GF Working with High Profile Universities on 6G Technology

GF offers a number of platforms and solutions in the most demanding communications applications, but its full potential is yet to be harnessed. They have the GF 22FDX platform, the 22FDX+ solution, and families of RF SOI and SiGe (silicon germanium) solutions. All these solutions represent a compelling pathway to 6G, the next generation of wireless communications technologies, anticipated to make its debut toward the end of this decade.

Through its University Partnership Program, GF provides access to technology to more than 35 university teams, who work collaboratively with GF’s R&D staff in various areas such as 6G. They share their research results that support the addition of new features and capabilities to GF’s platforms, publish research results at technical and academic conferences, discover new application possibilities, and introduce students to these technologies, who will then have familiarity with them throughout their careers.

One of its research partners, Gabriel Rebeiz, PhD, is a Distinguished Professor at the University of California San Diego. A pioneer in integrated phased arrays for communications and defense systems, he directs a broad set of research projects ranging from wideband systems in 45RFSOI to 140 GHz phased arrays.

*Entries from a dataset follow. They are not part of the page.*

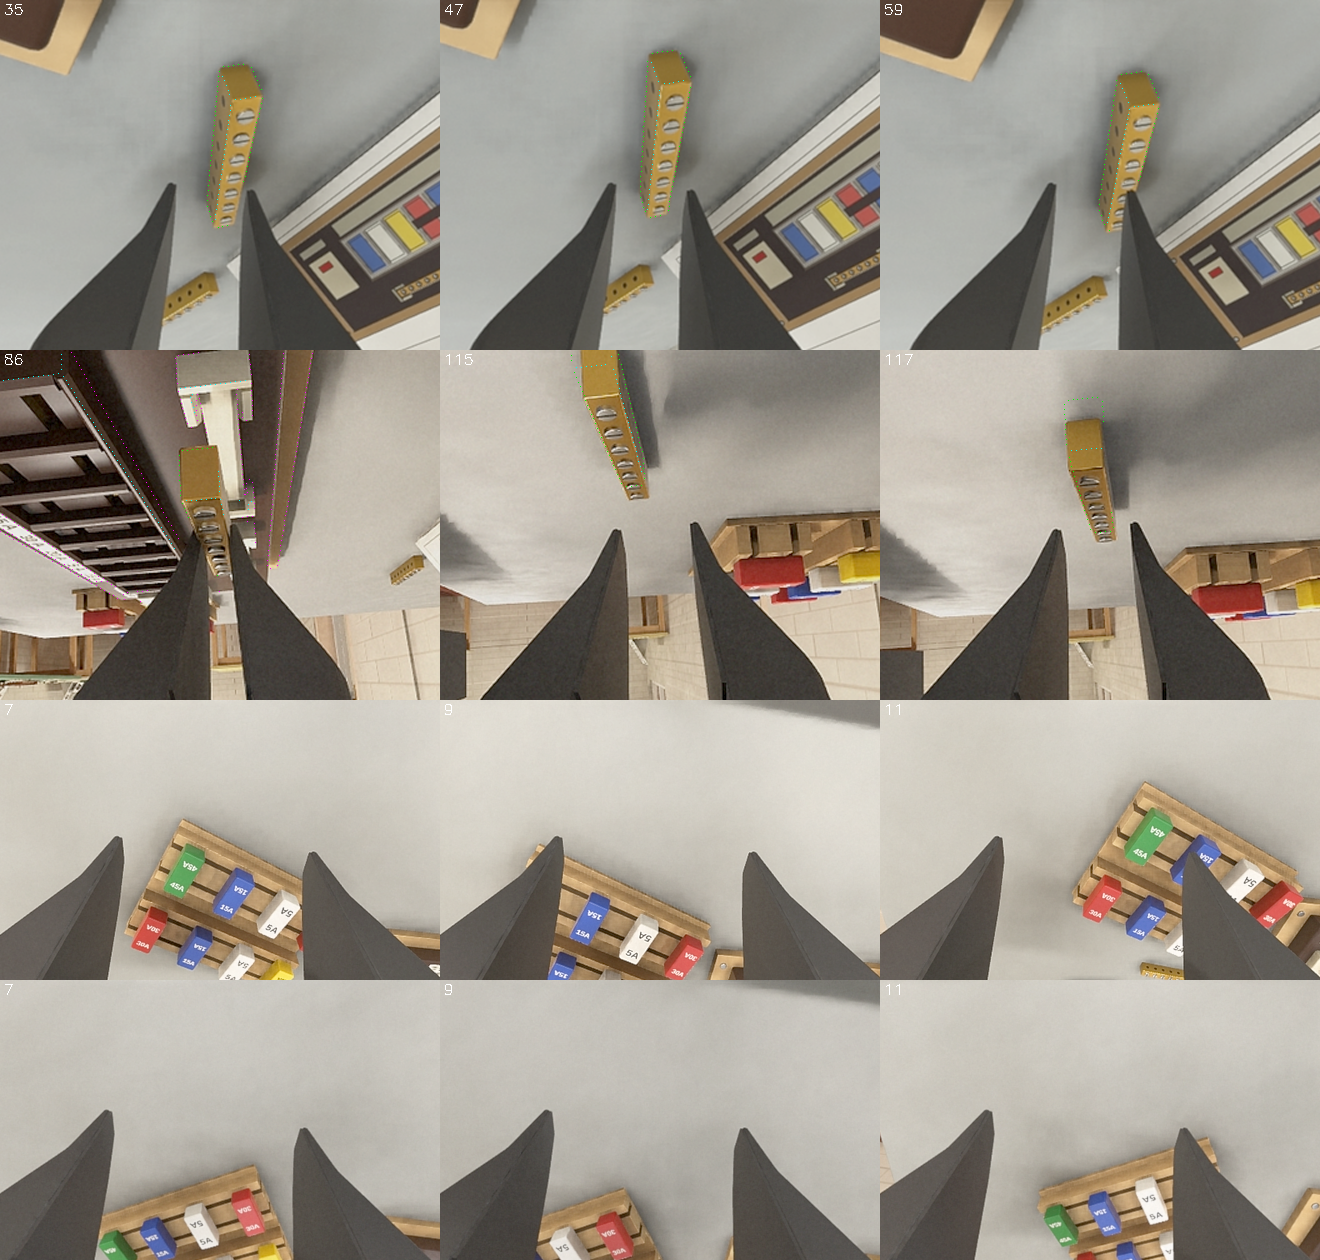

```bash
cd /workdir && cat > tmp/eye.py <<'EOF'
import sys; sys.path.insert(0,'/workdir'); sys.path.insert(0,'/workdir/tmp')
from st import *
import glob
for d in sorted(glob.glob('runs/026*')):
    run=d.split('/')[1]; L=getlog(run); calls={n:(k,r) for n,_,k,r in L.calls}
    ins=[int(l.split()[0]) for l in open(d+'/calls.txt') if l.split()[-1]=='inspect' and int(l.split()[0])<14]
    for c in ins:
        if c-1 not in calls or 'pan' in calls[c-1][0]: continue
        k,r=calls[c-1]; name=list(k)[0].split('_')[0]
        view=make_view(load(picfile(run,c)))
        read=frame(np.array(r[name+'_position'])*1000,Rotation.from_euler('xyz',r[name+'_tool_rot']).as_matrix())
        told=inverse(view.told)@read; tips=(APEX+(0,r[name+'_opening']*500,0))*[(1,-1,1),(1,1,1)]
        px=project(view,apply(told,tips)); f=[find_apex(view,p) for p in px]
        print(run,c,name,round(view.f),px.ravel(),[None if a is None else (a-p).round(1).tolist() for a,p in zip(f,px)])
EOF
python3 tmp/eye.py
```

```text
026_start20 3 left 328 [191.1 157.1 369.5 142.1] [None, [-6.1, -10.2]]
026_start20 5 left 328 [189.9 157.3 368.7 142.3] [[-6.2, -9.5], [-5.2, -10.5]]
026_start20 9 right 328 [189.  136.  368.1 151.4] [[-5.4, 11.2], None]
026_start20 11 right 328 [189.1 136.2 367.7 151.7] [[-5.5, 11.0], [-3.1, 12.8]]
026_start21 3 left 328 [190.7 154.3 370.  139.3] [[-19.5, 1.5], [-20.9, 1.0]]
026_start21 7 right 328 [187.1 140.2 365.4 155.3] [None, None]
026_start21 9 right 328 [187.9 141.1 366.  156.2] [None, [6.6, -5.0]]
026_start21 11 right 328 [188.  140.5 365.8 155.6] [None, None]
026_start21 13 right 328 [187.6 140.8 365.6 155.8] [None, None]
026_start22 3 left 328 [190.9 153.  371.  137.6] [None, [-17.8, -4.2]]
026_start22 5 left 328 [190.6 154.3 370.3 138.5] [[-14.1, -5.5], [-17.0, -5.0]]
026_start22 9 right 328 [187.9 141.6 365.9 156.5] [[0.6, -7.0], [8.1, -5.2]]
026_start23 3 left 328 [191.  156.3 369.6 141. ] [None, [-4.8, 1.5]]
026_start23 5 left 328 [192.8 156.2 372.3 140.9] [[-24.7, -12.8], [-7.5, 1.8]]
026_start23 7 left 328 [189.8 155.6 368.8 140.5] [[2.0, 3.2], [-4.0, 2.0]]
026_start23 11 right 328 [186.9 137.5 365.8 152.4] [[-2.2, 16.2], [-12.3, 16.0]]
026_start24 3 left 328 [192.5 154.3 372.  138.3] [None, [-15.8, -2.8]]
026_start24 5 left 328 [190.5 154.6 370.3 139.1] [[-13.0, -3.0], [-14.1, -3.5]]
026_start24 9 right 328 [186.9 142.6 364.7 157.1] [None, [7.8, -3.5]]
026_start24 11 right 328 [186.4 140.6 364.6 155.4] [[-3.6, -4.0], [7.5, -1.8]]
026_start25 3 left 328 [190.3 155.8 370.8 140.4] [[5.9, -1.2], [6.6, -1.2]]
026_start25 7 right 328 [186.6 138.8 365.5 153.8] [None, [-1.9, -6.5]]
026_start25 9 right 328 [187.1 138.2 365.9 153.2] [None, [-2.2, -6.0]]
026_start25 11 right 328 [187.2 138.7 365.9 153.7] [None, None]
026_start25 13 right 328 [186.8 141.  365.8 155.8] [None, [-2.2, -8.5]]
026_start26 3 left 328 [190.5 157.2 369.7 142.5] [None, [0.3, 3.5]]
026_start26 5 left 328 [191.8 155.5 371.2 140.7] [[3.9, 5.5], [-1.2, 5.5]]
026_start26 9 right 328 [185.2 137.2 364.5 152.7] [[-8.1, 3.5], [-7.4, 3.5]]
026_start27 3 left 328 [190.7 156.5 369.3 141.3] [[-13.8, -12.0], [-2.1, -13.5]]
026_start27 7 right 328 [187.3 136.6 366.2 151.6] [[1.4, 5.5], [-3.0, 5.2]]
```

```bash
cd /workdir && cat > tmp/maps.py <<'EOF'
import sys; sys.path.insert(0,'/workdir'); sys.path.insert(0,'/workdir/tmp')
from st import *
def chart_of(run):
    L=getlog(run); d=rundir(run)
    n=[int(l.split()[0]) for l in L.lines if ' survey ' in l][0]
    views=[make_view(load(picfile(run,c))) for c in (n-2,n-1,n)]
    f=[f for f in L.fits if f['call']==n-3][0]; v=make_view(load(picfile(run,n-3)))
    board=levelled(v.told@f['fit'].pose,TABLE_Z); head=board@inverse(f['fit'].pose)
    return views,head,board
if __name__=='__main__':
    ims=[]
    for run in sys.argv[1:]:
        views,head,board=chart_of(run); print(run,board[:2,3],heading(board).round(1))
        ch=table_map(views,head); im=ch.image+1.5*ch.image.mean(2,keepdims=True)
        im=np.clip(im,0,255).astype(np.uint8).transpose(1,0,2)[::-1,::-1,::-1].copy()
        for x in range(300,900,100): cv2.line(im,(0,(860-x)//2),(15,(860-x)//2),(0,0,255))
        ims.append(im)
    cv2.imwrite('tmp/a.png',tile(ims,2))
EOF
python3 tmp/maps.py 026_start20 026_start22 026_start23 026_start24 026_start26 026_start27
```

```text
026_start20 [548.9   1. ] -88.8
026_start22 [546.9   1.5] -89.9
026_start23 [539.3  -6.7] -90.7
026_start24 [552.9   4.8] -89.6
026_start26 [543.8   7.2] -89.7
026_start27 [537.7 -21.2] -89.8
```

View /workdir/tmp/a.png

Three other high-profile university partners have illustrated GF’s commitment to 6G and show how the company’s strategies and technologies are helping make advances in 6G possible, better, faster and more cost-effective than otherwise:

Einstein Professor, Friedel Gerfers, PhD, is the Chair of Mixed-Signal Circuit Design at Technische Universität Berlin (TU Berlin), where he has been awarded an Einstein Fellowship to pursue his work in the area of mixed-signal circuit design for 5G/6G communication systems. The Einstein Foundation Berlin, founded by the regional government to sponsor cutting-edge science and research, funds his cost- and staff-intensive high-frequency laboratory, one of only two laboratories in Germany with the capability to fully test and characterize electrical and optical systems up to D-Band (up to 170 GHz).

Professor Aarno Parssinen, PhD, is in the Center for Wireless Communications (CWC) at the University of Oulu in Finland. Prof Parssinen is a major figure in the university’s 6G Flagship initiative and is a key collaborator with Finland-based Nokia, one of the world’s leading telecommunications and networking companies.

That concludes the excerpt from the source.